Learning from the painful past of Black Catholics

During a prayer service during the Bishop Keane Institute event at Immaculate Conception Church, Hampton, Jan. 21, worshippers were so moved that many stood and waved their arms or clapped to music sung by the Basilica of St. Mary of the Immaculate Conception, Norfolk, choir. (Photo/Jennifer Neville)

“Black history is and always has been Catholic history. Catholic history is and always has been Black history.”

Thus Shannen Dee Williams began her presentation on Saturday, Jan. 21, at Immaculate Conception Church (ICC), Hampton, as part of the parish’s Bishop Keane Institute lecture series. Williams, an associate professor of history at the University of Dayton, Ohio, with a doctor- ate in history from Rutgers University, is a historian of the African American experience and author of the book “Subversive Habits: Black Catholic Nuns in the Long African American Freedom Struggle.”

During her talk, Williams debunked what she called four myths about the Catholic Church regarding racism. Afterward, the approximately 250 attendees discussed three questions in small groups: What surprised you? What gives you hope? What is the Holy Spirit calling our Church to do?

Following that, summaries of the group discussions were given and Williams answered questions. Next was music and a prayer service in the spirit of African libation for which the choir of the Basilica of St. Mary of the Immaculate Conception, Norfolk, sang. A lunch featuring traditional African fare concluded the morning.

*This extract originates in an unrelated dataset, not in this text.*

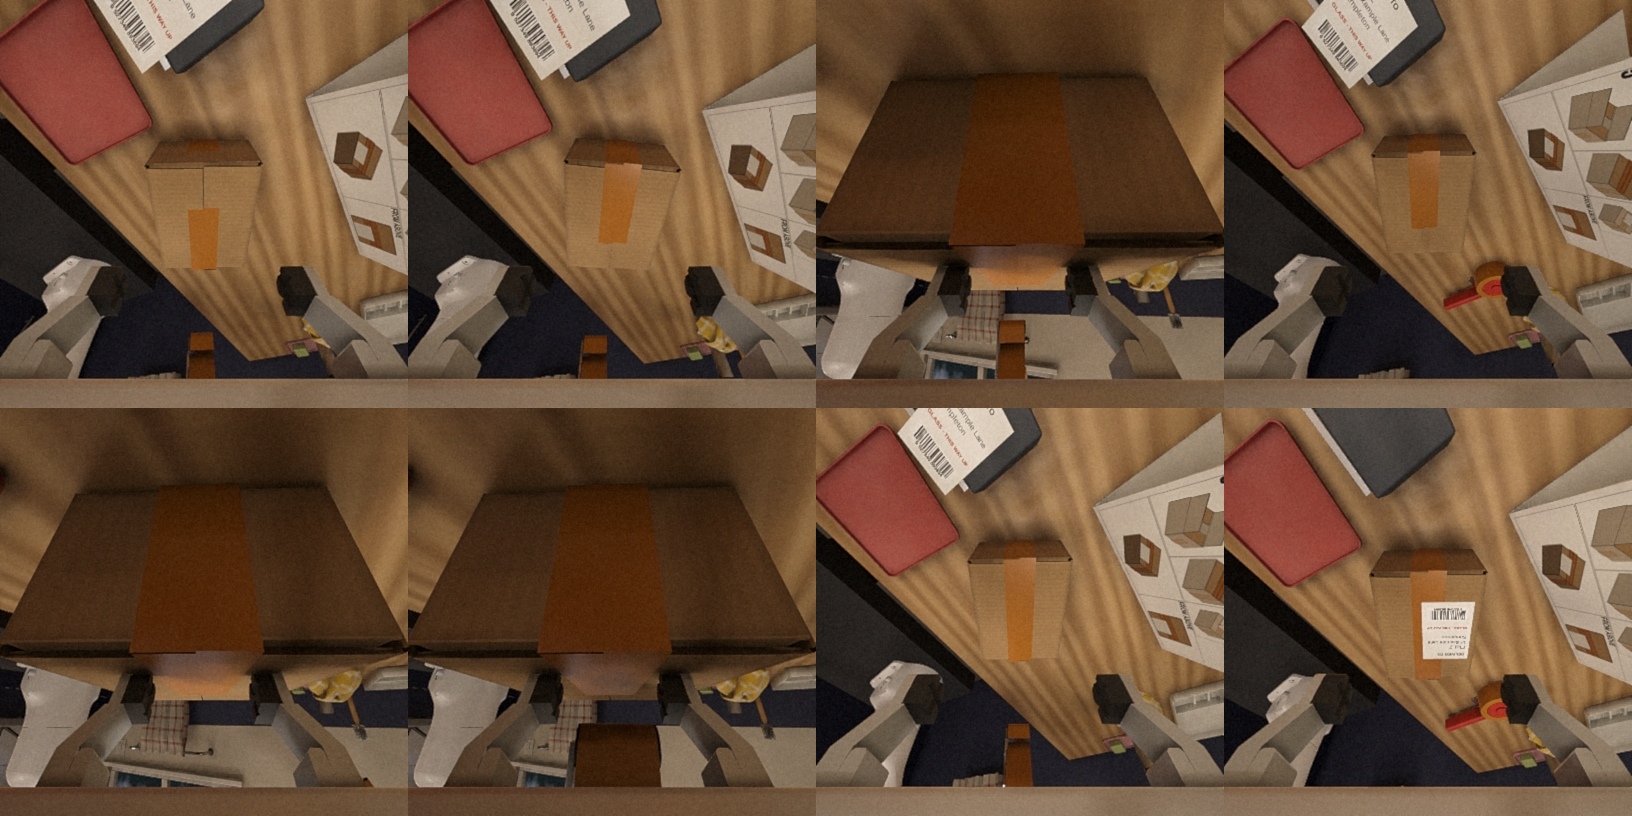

“This event was important because it brings education and awareness to topics in areas of the Church that tend not to be heard or seen,” said Daniel Villar, director of the Diocese of Richmond’s Office of Ethnic Ministries.

Disspelling myths

Williams said one myth is, “Black Catholic history in the United States is inconsequential and primarily a 20th-century story of the conversion of African American southern mi- grants in the urban North, West and Midwest.”

She said in actuality when the Spanish founded St. Augustine, Florida, in 1565, some of the earliest generations included free and enslaved Black Catholics. She also spoke of historical events like the Stono Rebellion of 1739 started by “Congolese Catholics” trying to get to St. Augustine because they were promised to be freed there if they took up arms against the British. She mentioned people like a Black sister who in 1820 founded the nation’s first Catholic school for Black girls in Washington, D.C., when she was 15.

“At every turn, African-descended people are represented in the earliest records of our Church,” Williams said.

A second myth, Williams said, is that “the Church was a reluctant and benevolent participant in modern slavery.”

To the contrary, she claimed the Catholic Church was among the “largest corporate slaveholders in America.” For example, Catholic laity and religious were among the largest enslavers in the nation, with the Jesuits having the most slaves in the Western Hemisphere in 1767.

When Pope Nicholas V’s papal bull “Dum Diversas” in 1452 authorized Portugal to conquer Saracens, it allowed the country “to invade and enslave and put into perpetual servitude any non-Christian in Africa,” and Pope Alexander VI in 1493 “extended much of these doctrines into the Americas,” she said.

Even though Pope Gregory XVI condemned slavery in 1839, that came 337 years after slavery formally began, she noted.

Segregation and exclusion

According to Williams, a third myth is “the Catholic Church was at the forefront of desegregation in the 20th century.” Although her research has uncovered “extraordinary” examples of Church officials taking “an unpopular stance for racial justice,” Williams said “over and over” she has found that the Catholic Church was the “largest practitioner of segregation.”

Another myth is “Catholic sisters were the moral compass of the Church in the fight for racial justice.” In actuality, eight historically Black sisterhoods (three of which exist today) in the United States were established because of the prohibition of Black women in white women’s religious communities, she said.

Although many orders denied Black women entrance, some in the 19th century allowed them to enter, but most of those Black women were “ambiguous,” she said. Likewise, in most cases before World War II, Black women who entered white religious orders had to “pass as white” and often had to cut ties with their families who were “noticeably Black.” Most decided not to join, Williams claimed.

Contemplative communities were the first to desegregate, and a nursing school in St. Louis was the first community in public ministry to admit visibly Black people, but they did so on a segregated basis. Williams maintains that “informal policies” against the admission of Black women into white religious communities in the United States still exist.

“For today, I want to leave you with these stories of faithfulness and these testimonies of courageous and tenacious faithfulness in hopes that we understand certainly that we can gather from Black Catholic history the courage, the strength, but also a blueprint for confronting the enduring sense of white supremacy and exclusion in our Church and our wider society,” she said.

‘Step out of the comfort zone’

During their breakout sessions, attendees concluded that hard conversations like this must continue even if it makes people uncomfortable.

“If we don’t know our history, if we don’t know the story of different peoples within our Church, we tend to minimize them and in doing so we tend to minimize what it means to truly be a universal community in Christ,” Father John Grace, ICC pastor, told The Catholic Virginian.